Fabrication of large silicon chips routinely achieves a yield of 50-80% (depending on complexity). When two tiers are fabricated with a non-standard process (including TSV) and are interconnected, the yield can easily drop to very low levels. Yield optimization and design for testing is of the central importance in the design of the 3D electronics. Complex integrated circuits consume and also dissipate large power. The ability to dissipate heat is proportional to the surface area of the silicon chip. When integrating several tiers on top of each other, the dissipated heat can easily increase several times, while the surface area radiating heat remains constant. An unequal power consumption between different tiers can lead to a thermal stress, which can eventually break the connections between the tiers.
To summarize, the design of 3D electronics requires to pay an increased attention at: • Yield optimization of each tier
• DFT (Design For Testing)
• Equal power consumption between tiers to minimize thermal stress • Minimization of power consumption
4.3.2 FE-TC4
FE-TC4 is a prototype chip designed in 130 nm technology allowing vertical integration. The design of this chip is based on the design of the FE-I4 and has been submitted in April 2009 within a MPW run organized by the HEP 3D consortium [59], lead by Fermilab. A micrograph of one reticle of the silicon wafer with multiple designs is shown in Figure4.12(a).

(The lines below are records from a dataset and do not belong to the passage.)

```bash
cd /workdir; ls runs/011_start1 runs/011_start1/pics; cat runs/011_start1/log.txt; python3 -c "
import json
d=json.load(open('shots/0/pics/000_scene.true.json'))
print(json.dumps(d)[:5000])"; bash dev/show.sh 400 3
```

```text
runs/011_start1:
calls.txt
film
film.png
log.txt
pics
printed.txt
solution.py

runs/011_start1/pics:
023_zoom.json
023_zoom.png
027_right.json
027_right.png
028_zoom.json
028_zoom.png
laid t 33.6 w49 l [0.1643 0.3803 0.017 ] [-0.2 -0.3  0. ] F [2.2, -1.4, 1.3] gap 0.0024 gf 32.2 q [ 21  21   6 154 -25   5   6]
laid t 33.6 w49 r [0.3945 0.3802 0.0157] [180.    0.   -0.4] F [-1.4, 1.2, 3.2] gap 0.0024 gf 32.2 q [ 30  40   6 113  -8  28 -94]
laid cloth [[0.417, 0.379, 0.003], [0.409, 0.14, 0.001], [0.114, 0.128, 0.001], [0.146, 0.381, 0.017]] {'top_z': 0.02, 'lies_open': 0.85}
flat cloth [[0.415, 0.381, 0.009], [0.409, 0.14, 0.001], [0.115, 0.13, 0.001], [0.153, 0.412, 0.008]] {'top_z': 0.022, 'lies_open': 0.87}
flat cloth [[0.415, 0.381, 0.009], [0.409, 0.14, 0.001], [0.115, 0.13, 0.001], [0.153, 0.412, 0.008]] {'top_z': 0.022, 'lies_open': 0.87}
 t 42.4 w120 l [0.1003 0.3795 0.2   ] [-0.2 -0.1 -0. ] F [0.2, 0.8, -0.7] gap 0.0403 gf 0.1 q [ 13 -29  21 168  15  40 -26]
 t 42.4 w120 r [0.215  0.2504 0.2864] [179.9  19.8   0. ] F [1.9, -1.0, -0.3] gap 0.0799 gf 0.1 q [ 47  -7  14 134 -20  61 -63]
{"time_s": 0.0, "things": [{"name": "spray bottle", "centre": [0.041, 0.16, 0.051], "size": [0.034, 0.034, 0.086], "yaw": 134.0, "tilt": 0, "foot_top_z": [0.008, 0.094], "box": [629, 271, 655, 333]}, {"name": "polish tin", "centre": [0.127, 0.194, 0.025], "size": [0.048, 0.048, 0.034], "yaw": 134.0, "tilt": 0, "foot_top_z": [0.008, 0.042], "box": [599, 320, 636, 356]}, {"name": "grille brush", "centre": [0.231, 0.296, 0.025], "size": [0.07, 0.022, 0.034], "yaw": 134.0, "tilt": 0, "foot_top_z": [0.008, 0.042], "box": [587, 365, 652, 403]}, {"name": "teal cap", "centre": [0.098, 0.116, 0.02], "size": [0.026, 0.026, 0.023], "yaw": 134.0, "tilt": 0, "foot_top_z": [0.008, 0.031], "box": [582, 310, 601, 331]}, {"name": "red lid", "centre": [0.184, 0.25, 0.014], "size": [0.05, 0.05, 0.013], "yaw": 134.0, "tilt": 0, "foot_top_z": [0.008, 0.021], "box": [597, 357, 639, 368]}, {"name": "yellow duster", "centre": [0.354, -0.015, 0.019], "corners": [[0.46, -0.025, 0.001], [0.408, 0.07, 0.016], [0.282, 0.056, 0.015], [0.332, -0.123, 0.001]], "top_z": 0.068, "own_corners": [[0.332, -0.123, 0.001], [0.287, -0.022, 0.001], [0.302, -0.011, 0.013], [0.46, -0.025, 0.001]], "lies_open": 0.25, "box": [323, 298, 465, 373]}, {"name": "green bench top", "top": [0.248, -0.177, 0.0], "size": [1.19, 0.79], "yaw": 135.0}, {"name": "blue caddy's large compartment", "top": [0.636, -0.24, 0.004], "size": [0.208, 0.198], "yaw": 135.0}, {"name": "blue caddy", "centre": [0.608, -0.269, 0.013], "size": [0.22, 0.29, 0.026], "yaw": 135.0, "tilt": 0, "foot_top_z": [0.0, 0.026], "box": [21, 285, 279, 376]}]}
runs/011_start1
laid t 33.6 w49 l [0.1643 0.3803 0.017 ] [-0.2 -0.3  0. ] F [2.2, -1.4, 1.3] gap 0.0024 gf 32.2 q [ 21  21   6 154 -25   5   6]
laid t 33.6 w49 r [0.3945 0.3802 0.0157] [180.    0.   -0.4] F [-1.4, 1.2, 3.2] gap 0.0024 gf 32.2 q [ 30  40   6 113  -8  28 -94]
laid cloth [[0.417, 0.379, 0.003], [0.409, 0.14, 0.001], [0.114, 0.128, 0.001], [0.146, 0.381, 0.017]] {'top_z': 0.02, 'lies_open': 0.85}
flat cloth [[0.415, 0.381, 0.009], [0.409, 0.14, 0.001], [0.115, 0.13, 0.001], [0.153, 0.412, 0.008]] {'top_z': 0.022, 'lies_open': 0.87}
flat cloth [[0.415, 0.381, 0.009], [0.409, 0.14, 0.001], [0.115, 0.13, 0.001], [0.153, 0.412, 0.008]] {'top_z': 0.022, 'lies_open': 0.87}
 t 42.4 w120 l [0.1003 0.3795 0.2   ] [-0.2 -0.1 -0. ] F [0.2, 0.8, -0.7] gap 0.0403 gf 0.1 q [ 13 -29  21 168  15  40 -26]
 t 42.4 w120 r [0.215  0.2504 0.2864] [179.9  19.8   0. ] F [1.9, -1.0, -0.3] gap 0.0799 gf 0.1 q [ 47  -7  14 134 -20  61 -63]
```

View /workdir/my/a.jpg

Figure 4.12: A micrograph of a silicon wafer (a) shows one reticle containing multiple designs. Red rectangles mark designs belonging to the FE-TC4 project. A concept of vertical integration of analog and digital tier of the FE-TC4 chip is show in Figure (b).
Analog and digital parts of the pixels are located on different silicon dies designed to be vertically integrated after the electronics is processed as shown in Figure4.12(b). Both tiers were processed on the same wafer in the way that they can be combined with their counterparts from another wafer. This particular technology uses the via first TSV with the via diameter of 1.2µm and via pitch of 2.5 µm, and depth of about 10µm. Both tiers have been tested separately (before interconnection). Their electrical parameters are comparable with the FE electronics integrated on the FE-I4. However, certain difficulties have been faced in order to produce a full 3D assembly, which has been finally delivered for testing in late 2012. More details about the FE-TC4 can be found in [60], [61].